CitationVol. 65 No. 5
Publication year2016

"Enough and as Good" in the Intellectual Commons: A Lockean Theory of Copyright and the Merger Doctrine

Alexander D. Northover

"ENOUGH AND AS GOOD" IN THE INTELLECTUAL COMMONS: A LOCKEAN THEORY OF COPYRIGHT AND THE MERGER DOCTRINE


Abstract

Embedded in our national identity, the right to reap the fruit of one's labor defines the quintessential American Dream. This ownership right seems so intuitively obvious that it needs no logical explanation, and thus John Locke's foundational theory of property rights is often misinterpreted from the start. Locke's labor theory of acquisition has perpetuated a kind of philosophical circuit split among scholars, relegating his ideas to a realm of partisan politics. These misinterpretations are unfortunate because, when properly applied, Locke's property theory holds the promise of resolving complex issues in copyright law and theory.

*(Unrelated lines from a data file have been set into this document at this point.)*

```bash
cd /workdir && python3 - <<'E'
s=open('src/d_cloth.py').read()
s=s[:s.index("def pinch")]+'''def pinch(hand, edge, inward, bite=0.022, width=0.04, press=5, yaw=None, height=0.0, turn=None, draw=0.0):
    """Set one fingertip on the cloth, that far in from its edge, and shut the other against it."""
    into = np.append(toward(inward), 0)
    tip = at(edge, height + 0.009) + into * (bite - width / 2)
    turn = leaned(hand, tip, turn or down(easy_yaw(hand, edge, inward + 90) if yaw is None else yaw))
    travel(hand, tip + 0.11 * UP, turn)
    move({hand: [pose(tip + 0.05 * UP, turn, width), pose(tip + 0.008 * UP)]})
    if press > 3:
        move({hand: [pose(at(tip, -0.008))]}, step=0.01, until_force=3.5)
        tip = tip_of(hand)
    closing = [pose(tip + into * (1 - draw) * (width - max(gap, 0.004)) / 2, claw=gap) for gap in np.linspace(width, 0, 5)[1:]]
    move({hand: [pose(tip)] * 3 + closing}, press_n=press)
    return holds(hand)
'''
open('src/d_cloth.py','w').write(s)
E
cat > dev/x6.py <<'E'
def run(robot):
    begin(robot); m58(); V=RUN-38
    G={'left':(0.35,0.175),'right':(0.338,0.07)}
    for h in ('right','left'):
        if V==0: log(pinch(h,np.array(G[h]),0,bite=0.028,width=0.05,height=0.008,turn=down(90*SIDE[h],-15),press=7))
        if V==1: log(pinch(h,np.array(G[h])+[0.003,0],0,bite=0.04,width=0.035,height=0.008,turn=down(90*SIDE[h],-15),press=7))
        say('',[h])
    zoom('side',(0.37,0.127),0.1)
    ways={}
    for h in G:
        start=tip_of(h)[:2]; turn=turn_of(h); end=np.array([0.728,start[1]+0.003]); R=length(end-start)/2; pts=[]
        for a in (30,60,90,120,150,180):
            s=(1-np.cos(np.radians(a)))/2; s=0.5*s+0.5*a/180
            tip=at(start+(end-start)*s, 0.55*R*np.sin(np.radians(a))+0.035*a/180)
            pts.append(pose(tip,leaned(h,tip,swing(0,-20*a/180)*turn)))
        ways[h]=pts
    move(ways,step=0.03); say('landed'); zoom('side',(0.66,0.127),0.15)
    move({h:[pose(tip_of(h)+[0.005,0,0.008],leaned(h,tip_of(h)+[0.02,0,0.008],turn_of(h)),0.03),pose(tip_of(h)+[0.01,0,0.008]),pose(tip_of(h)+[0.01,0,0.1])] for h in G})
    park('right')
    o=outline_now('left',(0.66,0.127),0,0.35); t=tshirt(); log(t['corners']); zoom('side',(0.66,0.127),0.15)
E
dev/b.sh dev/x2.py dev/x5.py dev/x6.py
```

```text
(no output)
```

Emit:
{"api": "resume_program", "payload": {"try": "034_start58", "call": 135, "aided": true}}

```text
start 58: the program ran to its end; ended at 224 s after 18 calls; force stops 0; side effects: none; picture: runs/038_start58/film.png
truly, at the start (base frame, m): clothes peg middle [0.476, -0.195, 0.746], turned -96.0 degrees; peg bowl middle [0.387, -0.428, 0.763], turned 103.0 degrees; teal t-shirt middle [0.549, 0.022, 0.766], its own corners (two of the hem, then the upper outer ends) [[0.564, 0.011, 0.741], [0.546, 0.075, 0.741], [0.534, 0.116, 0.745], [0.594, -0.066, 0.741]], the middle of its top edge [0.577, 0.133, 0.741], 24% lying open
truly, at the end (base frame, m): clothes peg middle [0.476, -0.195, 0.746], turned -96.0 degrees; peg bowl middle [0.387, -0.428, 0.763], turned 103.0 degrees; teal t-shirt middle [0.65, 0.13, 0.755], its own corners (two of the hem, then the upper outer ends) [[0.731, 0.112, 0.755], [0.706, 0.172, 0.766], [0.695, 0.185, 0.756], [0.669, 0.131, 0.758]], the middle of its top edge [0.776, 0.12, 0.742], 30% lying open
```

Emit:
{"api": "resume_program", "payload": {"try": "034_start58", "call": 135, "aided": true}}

In the tradition of Locke's contextualist interpreters, this Comment examines Locke's philosophy and its context with the aim of describing a theory of Lockean copyright that is compatible with the basic tenets of American copyright law. Because the Lockean copyright theory offered here accounts for both procedural and consequential goods, it has stronger prescriptive power than the current utilitarian model and can do more work. Also, because Lockean duties lend well to bright-line rulemaking, applying Lockean thinking to legal analysis can streamline litigation. As an example of Locke's cash value to copyright law, this Comment expounds upon his thoughts on the natural law duties of property owners and the state's role in mitigating transaction costs of private ownership to assign burdens of proof at trial. This framework is utilized to outline a potential solution to the circuit split over whether the merger doctrine should apply during the copyrightability stage or the infringement stage of a copyright infringement lawsuit.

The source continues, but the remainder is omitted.